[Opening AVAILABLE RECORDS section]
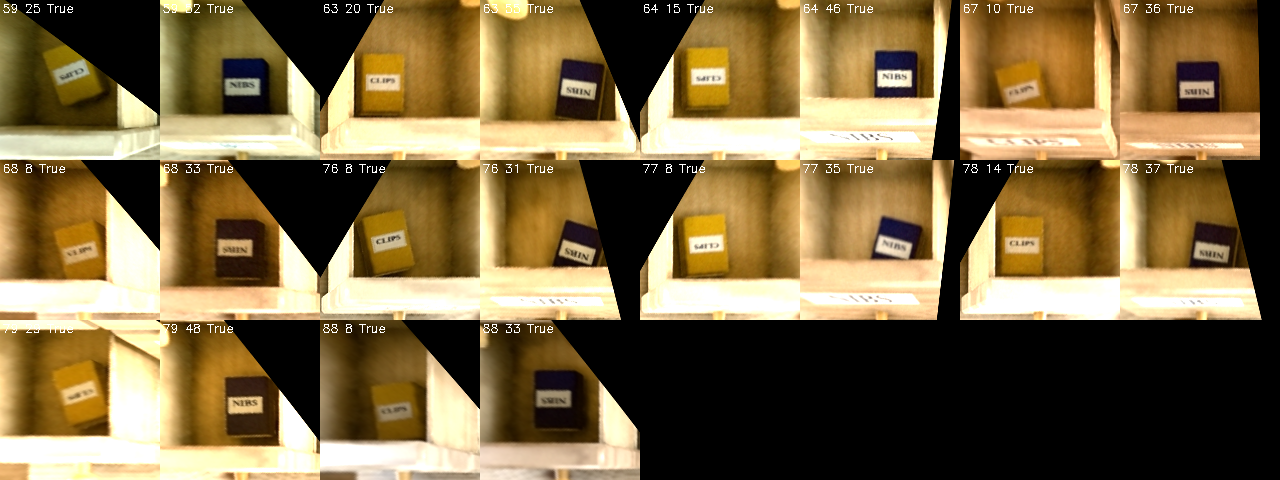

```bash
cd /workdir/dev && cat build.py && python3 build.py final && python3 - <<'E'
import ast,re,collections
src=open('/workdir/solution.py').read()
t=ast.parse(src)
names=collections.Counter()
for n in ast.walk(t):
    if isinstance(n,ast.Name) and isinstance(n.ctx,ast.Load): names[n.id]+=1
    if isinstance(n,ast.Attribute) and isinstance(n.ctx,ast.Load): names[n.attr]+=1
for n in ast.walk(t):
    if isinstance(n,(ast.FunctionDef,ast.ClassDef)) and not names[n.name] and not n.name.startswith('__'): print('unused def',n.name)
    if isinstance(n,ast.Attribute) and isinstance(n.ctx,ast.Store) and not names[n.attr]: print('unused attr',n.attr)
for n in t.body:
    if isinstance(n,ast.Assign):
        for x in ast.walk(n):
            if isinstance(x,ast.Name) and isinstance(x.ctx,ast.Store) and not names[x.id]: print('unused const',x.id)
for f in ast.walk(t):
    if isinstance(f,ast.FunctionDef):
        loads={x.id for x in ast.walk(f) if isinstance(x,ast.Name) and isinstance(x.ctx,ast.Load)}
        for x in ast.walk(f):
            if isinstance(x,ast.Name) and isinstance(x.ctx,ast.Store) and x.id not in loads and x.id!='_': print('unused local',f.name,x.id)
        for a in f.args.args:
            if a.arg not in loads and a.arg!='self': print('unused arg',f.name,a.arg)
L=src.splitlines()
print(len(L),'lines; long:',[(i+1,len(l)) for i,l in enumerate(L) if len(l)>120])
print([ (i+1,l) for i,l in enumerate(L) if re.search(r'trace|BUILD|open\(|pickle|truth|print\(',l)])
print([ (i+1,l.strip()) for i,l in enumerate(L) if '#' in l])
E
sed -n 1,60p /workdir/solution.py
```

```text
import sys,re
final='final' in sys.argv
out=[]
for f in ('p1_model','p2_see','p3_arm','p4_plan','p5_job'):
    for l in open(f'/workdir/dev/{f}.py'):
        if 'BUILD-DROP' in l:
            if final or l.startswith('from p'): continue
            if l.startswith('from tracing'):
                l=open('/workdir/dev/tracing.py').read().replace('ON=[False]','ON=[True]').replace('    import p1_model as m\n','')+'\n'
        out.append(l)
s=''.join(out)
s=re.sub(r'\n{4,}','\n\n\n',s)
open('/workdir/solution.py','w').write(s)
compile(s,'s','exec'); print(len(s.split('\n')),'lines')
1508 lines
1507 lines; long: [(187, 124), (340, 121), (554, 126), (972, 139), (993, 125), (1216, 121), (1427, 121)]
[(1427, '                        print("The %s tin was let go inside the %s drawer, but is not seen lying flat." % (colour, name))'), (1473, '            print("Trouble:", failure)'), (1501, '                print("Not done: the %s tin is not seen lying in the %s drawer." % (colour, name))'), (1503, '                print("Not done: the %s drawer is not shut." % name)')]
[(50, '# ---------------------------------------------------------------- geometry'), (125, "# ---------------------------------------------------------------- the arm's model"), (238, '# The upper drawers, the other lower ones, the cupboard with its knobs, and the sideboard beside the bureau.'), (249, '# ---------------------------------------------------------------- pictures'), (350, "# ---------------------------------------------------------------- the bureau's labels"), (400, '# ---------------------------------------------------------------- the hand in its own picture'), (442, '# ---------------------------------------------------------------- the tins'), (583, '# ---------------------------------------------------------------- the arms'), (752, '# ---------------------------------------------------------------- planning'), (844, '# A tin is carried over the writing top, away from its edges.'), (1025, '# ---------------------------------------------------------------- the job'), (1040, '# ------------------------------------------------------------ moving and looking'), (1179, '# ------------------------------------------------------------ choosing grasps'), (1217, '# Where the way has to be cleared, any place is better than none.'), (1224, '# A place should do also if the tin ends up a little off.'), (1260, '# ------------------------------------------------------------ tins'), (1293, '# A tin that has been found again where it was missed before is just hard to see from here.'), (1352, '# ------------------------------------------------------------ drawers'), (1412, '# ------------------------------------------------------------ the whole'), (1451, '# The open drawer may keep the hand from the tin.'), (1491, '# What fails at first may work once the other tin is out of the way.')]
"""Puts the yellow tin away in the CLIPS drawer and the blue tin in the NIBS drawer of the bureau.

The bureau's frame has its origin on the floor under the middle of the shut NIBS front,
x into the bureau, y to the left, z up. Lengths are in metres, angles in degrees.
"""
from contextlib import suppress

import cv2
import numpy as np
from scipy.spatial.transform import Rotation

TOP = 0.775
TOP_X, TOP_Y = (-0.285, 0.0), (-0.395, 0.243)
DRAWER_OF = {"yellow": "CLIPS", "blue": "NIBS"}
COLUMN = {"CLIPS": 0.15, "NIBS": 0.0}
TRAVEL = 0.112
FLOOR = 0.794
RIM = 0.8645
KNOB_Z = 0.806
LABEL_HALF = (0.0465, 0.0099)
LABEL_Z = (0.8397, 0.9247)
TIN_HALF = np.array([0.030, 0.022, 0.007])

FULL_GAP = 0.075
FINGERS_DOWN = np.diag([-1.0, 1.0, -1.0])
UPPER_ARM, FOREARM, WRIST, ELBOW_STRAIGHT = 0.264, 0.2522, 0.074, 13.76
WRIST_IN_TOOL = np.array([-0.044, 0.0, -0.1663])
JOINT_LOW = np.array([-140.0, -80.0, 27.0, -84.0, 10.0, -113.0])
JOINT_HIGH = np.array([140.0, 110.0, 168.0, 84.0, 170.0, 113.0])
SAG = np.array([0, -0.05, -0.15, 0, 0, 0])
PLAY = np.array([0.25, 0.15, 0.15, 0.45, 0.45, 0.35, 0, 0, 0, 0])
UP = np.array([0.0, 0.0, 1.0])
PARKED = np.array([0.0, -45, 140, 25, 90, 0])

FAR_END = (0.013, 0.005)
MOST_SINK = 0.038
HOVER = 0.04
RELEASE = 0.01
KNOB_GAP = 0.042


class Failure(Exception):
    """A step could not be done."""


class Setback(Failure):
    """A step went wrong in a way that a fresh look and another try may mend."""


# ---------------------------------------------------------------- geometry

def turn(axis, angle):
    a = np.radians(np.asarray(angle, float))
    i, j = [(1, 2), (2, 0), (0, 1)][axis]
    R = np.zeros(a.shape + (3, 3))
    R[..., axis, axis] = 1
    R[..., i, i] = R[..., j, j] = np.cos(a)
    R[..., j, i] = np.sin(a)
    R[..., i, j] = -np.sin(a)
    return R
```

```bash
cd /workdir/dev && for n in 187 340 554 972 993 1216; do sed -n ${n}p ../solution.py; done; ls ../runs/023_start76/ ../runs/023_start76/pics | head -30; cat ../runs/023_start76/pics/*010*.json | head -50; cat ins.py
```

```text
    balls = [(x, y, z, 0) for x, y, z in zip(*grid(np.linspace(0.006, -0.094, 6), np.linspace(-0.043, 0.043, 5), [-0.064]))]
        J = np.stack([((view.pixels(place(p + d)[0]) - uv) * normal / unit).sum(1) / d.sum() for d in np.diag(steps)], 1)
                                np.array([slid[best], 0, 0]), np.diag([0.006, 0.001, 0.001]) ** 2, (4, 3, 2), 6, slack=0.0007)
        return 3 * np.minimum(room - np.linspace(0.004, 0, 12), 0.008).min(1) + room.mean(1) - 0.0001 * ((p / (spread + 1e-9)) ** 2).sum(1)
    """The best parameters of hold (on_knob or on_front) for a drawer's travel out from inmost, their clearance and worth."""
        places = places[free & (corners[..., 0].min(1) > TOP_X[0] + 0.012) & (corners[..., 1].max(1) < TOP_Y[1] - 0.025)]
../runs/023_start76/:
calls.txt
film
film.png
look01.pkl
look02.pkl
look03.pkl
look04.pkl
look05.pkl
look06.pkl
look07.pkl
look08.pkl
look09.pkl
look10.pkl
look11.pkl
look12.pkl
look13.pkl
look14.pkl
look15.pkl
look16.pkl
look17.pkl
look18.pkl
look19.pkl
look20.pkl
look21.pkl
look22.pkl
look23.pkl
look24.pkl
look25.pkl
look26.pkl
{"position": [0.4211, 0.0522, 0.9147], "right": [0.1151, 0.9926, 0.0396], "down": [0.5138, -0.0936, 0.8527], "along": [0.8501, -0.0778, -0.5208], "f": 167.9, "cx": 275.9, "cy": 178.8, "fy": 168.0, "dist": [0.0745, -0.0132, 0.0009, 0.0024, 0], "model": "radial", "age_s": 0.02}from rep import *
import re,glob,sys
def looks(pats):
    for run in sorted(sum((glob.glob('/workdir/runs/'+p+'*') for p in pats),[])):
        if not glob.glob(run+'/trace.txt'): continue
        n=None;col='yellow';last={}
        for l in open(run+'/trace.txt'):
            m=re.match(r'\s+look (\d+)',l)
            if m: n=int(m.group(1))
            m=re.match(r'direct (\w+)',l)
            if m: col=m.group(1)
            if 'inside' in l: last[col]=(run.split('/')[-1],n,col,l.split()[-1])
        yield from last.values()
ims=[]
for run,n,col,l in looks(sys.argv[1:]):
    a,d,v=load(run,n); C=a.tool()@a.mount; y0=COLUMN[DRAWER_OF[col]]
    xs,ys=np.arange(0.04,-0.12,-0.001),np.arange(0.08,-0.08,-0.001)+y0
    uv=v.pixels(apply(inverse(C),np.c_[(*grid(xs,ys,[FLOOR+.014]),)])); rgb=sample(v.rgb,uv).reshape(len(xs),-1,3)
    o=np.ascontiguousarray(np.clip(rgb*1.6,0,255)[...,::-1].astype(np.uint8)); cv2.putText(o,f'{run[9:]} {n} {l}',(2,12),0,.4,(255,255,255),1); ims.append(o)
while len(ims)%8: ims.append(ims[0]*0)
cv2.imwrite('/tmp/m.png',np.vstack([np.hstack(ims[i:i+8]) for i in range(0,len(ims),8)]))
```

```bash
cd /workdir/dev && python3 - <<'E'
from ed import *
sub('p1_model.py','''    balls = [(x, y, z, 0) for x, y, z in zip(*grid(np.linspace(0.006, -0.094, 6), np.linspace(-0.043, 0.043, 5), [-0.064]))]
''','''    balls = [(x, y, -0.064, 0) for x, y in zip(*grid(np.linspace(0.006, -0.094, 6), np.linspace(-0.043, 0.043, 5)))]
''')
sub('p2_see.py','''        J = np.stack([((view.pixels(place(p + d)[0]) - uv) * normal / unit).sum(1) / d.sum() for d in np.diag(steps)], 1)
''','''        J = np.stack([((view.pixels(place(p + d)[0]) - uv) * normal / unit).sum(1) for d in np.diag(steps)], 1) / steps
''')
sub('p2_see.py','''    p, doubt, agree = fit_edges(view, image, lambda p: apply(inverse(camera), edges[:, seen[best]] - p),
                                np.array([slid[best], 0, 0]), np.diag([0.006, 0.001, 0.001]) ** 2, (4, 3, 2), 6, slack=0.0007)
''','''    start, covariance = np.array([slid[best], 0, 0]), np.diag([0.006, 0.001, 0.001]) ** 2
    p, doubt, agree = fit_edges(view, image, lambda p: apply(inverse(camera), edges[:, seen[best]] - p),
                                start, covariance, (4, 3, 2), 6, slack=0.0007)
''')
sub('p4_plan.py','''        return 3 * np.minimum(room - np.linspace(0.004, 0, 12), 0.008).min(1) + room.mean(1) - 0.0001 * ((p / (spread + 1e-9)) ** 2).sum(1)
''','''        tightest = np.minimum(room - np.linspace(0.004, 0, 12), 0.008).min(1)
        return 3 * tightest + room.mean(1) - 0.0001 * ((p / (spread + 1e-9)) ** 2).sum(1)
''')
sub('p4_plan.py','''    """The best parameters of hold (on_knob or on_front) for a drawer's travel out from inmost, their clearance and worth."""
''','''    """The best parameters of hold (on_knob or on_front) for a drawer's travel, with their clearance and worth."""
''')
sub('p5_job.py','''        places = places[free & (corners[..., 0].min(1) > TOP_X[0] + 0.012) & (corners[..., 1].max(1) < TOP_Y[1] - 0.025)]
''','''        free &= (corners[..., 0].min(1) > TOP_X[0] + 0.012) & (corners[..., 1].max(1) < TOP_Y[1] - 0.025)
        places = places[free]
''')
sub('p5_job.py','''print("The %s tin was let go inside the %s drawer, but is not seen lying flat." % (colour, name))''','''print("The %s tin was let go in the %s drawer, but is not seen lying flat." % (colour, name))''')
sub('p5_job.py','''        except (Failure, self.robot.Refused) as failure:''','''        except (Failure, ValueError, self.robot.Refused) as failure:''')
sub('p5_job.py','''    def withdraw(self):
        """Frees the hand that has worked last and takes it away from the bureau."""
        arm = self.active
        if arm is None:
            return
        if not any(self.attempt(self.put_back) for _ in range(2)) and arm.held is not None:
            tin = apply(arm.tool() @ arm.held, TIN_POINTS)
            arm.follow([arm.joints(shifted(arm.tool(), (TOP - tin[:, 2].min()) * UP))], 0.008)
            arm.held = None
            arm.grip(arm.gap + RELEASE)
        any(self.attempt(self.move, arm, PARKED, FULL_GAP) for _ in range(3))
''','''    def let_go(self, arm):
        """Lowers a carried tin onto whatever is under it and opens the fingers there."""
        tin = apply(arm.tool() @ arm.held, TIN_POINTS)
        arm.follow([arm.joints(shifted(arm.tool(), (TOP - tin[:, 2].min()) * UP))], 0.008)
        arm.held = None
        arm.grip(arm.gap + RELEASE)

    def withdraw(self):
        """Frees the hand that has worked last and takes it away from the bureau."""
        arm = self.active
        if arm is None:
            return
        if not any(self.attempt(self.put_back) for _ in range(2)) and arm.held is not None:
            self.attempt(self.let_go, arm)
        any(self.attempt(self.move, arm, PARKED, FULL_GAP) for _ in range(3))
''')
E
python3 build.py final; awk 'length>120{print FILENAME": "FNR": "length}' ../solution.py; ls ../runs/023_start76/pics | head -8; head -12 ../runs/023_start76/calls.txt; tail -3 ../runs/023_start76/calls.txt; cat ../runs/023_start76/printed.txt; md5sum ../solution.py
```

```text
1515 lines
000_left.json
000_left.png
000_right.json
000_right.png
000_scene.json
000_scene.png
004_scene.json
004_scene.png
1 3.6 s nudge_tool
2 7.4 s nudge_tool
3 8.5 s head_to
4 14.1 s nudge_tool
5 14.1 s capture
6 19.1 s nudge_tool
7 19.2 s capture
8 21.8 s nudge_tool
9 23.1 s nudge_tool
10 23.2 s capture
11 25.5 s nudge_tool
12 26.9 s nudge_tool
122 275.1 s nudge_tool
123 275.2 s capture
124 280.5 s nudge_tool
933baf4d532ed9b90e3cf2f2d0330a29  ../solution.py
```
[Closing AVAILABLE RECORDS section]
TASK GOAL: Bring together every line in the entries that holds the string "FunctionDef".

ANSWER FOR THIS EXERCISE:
    if isinstance(n,(ast.FunctionDef,ast.ClassDef)) and not names[n.name] and not n.name.startswith('__'): print('unused def',n.name)
    if isinstance(f,ast.FunctionDef):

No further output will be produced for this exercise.